O Storyworth manda uma pergunta por semana durante 52 semanas de uma biblioteca de mais de 350 prompts. Os defaults cobrem temas universais: infância, pais, escola, carreira, casamento, paternidade, conselhos. São decentes. A maioria das famílias acaba personalizando ou substituindo 20 a 30% deles. Abaixo vai uma lista representativa, organizada por tema, com notas sobre o que cada pergunta tenta trazer à tona e onde fica curta pra famílias brasileiras.

Sobre este guia

Sou Arthur Cho. Criei o Memoirji, uma ferramenta gratuita de memórias por voz no WhatsApp. Não tenho relação com o Storyworth. Criei o Memoirji em parte porque vi famílias batalharem com o fluxo por email do Storyworth, mas já usei o Storyworth e respeito o que ele faz bem.

Este guia reflete o que aprendi rodando assinaturas do Storyworth em 2024-2025, revisando feedback de usuários em 2026, e comparando os defaults do Storyworth com as perguntas que produzem respostas fortes de memórias (versus genéricas).

As 52 perguntas estilo Storyworth, por categoria

Estas são representativas do que a biblioteca do Storyworth pergunta. Algumas vêm direto das amostras publicadas; outras são perguntas similares no mesmo estilo. O objetivo é dar uma ideia clara do que seu narrador realmente responderia durante 52 semanas — e quais não encaixam direto no contexto brasileiro.

Infância e origens familiares (perguntas 1-10)

  1. Qual a sua memória mais antiga da infância?
  2. Me conta sobre a casa onde você cresceu.
  3. Descreve um domingo típico na sua família quando você era criança. (No Brasil costuma ser: missa ou culto na parte da manhã, almoço de família grande, futebol da tarde, churrasco no fim de semana, novela das oito à noite, sertão de quintal pra quem é do interior.)
  4. Quem era seu irmão ou primo mais próximo na infância, e o que vocês faziam juntos?
  5. O que sua mãe fazia que nenhuma outra mãe fazia?
  6. O que seu pai fazia pra trabalhar, e como você entendia o trabalho dele na época?
  7. Me conta dos seus avós. Como eles eram? (Com peso especial: avós da geração da migração do interior pro Sudeste, geração que viveu a Era Vargas, geração que veio da Itália/Líbano/Síria/Portugal/Japão.)
  8. Qual era seu feriado favorito quando criança, e por quê? (Natal, Carnaval, Páscoa, Festa Junina, Dia das Mães, Dia dos Pais, Dia de Finados. Não tem Thanksgiving aqui.)
  9. Como era seu quarto quando você tinha 10 anos?
  10. Que tarefas você tinha que fazer em casa, e qual você mais odiava?

O que funciona: perguntas 2, 5, 6 e 9 produzem respostas sensoriais específicas. A pergunta da “casa” é a melhor abertura em qualquer entrevista de memórias.

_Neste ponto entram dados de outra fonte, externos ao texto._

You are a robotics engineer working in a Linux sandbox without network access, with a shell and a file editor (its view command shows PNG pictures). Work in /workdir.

O que fica curto: a pergunta 1 (“memória mais antiga”) costuma produzir respostas de duas frases porque memórias mais antigas são fragmentadas. Melhor como follow-up do que como abertura.

Escola e crescimento (perguntas 11-20)

  1. Quem foi seu professor favorito, e o que tornou ele inesquecível?
  2. Me conta de uma vez que você se meteu em encrenca na escola.
  3. Quem era seu melhor amigo no segundo grau / ensino médio, e o que aconteceu com ele(a)?
  4. Qual foi o primeiro show ou filme que você foi assistir?
  5. O que você queria ser quando crescesse, e como isso mudou?
  6. Me conta da sua primeira paixão.
  7. Que música você ouvia na adolescência? (Jovem Guarda, MPB, Bossa, Tropicalismo, depois Rock anos 80 — Legião, Paralamas, Titãs, Cazuza; ou Pagode, axé, sertanejo dependendo da região e década.)
  8. Que tipo de roupa você usava no segundo grau?
  9. Você era bom aluno? Por que sim ou por que não?
  10. Que memória da escola você nunca contou pra ninguém?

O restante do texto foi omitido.